Ruth First said of the Boycott: "not since the days of the Defiance Campaign had Africans held so strategic a position." [3]

Background

In 1940, South African authorities passed the Electoral Laws Amendment Act, the law provided for the compulsory registration of White voters only. During this time, the gap between family income did not meet the essential needs because of higher prices of rent, transport and taxes. Protests by the African Peoples Organization (APO) against this Act did not succeed. The ANC established a ‘Department of Social Welfare’ to investigate the needs of the increasingly urban population.

In 1940, the first major Alexandra bus boycott was held. In 1943, the bus fare increased from 5 cents to 6 cents; a new bus boycott took place in August 1943, with Nelson Mandela and tens of thousands of other protesters.

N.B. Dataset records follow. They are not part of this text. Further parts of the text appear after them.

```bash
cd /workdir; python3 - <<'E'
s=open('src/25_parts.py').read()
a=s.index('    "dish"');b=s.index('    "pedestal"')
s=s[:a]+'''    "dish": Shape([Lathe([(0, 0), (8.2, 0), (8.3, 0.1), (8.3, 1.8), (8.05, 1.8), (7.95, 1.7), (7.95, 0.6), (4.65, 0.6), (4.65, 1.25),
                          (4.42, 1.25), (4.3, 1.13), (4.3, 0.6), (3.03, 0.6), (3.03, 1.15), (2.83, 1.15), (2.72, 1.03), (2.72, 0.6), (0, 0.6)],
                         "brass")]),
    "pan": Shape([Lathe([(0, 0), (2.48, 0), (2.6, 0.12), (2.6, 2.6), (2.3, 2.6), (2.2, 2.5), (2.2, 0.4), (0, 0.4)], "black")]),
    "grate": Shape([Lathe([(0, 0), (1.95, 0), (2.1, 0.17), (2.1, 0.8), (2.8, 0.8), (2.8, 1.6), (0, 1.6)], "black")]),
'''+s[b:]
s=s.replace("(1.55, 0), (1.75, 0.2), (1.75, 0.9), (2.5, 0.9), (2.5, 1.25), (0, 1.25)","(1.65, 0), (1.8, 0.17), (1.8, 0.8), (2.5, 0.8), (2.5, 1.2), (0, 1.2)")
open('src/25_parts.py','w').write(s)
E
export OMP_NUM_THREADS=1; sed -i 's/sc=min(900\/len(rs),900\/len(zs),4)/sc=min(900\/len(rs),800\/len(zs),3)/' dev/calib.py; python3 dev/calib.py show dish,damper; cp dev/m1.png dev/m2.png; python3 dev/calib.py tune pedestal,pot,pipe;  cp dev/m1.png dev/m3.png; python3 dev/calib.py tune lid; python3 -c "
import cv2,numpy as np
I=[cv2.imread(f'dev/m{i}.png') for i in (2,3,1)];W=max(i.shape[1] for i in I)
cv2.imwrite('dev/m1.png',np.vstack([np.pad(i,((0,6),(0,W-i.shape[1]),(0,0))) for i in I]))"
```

They did not take a bus, but instead walked the 9 miles from Alexandra Township to the center of Johannesburg. A longer boycott took place in 1944, also in Alexandra, lasting seven weeks. [4] [5] [6]

"We Will Not Ride"

The bus boycott of Alexandra was launched on 7 January 1957; but it was later joined by boycotters from Sophiatown and Newclare in western areas of Johannesburg. In Pretoria (Tshwane) it covered the Lady Selborne district, as well as other areas, including Atteridgeville, Mamelodi and Ga-Rankuwa. After two weeks, the boycott was joined by the commuters of Moroka-Jabavu in the south western areas who came out in sympathy. Many of the latter had moved from Moroka-Jabavu to Alexandra and had had the experiences of its earlier bus boycotts and other struggles.

The bus boycott lasted from January 1957 to June 1957. At its height, 70,000 township residents refused to ride the local buses to and from work. For many people, this daily journey to downtown Johannesburg was a 20 mi (32 km) round trip. [7]

The boycott was named Azikwelwa (We will not ride). [8] Alexandra Township had seen two previous bus boycotts. In August 1943, a nine-day boycott succeeded in reducing the fare from 5d to 4d. A second strike began in November 1944, after prices were again raised.

The 1957 protest was mobilised after PUTCO again proposed raising its fares from 4d to 5d. With the government refusing to increase its public subsidy to the company, PUTCO argued that a price hike was inevitable. On 7 January 1957, it was resolved by the people of Alexandra to launch the boycott and on the same day the Alexandra People's Transport Action Committee (APTAC) was formed. The boycott would continue until the four penny fare was restored.

Organization

APTAC consisted of several local groups: the Standholders Association, the Standholders and Tenants Association, the Vigilants Association, the Tenants Association, the Freedom Charterists (members of the ANC), the Women's League (also members of the ANC), the African Nationalists and the Movement For a Democracy of Content. Throughout the boycott, the latter two groups maintained the most uncompromising stand, while the former groups showed themselves to be most willing to negotiate for a compromise.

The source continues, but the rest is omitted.